My Experience with John Lewis – When Policy Becomes a Barrier, Not a Safeguard

IMG

In late October, I placed an online order with John Lewis for £260 in Japanese Yen, intending to collect the cash before a trip to Japan. What should have been a straightforward transaction turned into a revealing lesson in how corporate policy can drift away from fairness, common sense, and the law.

When I arrived at the Leicester store to collect my order, I presented my UK Provisional photocard driving licence – a government-issued form of ID that has always been accepted in similar transactions. The staff refused to release my currency, insisting that only a full driving licence or a passport would be acceptable. They claimed this was a legal requirement, and that it was the policy of their third-party provider. I explained that my Provisional Licence had been accepted by every other currency exchange service I’d used in the past year, but I was dismissed. When I asked to cancel the transaction, I was told that I would need to contact the third-party provider myself. My reminder that my contract was with John Lewis, not their supplier, was ignored.

Pressed for time, I had no choice but to return home, collect my passport, and make a second trip to the store. When I returned, I was told there was a discrepancy between “Rob” and “Robert” on my documents.

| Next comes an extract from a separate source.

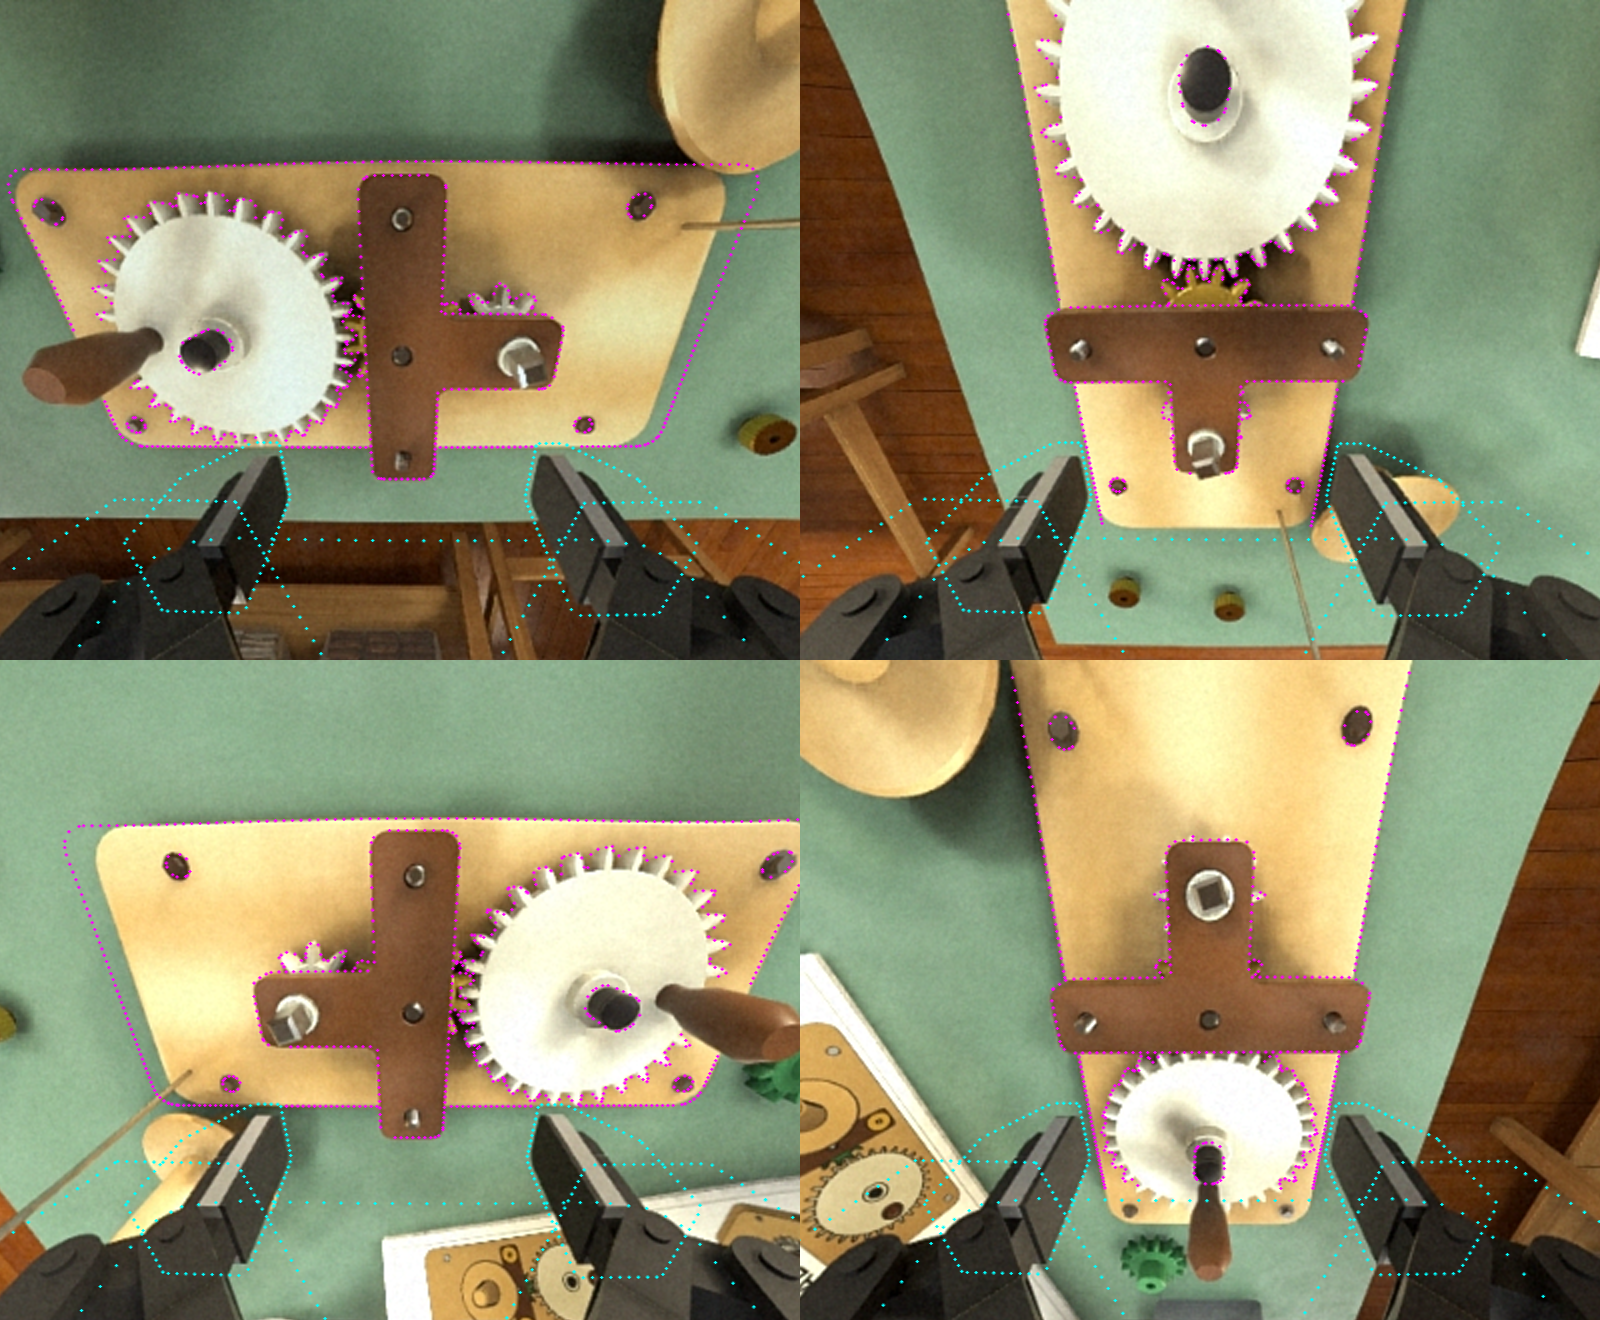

Eventually, the staff phoned the provider and then used my Provisional Licence to verify my address before releasing the cash. The same document that had been deemed unacceptable was now apparently fine.

After I lodged a complaint, John Lewis initially maintained that their policy was in line with anti-money laundering regulations. However, after several exchanges, they finally admitted that the requirement to produce either a full driving licence or a passport was a company policy, not a legal requirement. This admission directly contradicted the explanations I had been given both in-store and in earlier correspondence.

What concerned me most was the tone of their final reply. It suggested that I was seeking compensation in bad faith, an insinuation I found deeply offensive. My complaint was never about money – it was about principle, legality, and proportionality. The company apologised only for the time I had spent pursuing the issue, not for misleading me about the law or imposing a disproportionate ID requirement that had no legal basis.

I have since closed my John Lewis account and instructed the company to erase all personal data they hold about me under the UK General Data Protection Regulation (UK GDPR) and the Data Protection Act 2018. I expect confirmation that this will be completed within 30 days, as the law requires. Should this not happen, I will make a formal complaint to the Information Commissioner’s Office.

This episode has fundamentally changed my view of John Lewis. A company once trusted for fairness and integrity has allowed rigid internal policy, poor training, and managerial defensiveness to undermine its reputation. I will not shop with John Lewis again and will advise others to consider how corporate “policy” can sometimes mask poor judgment and misapplied regulation.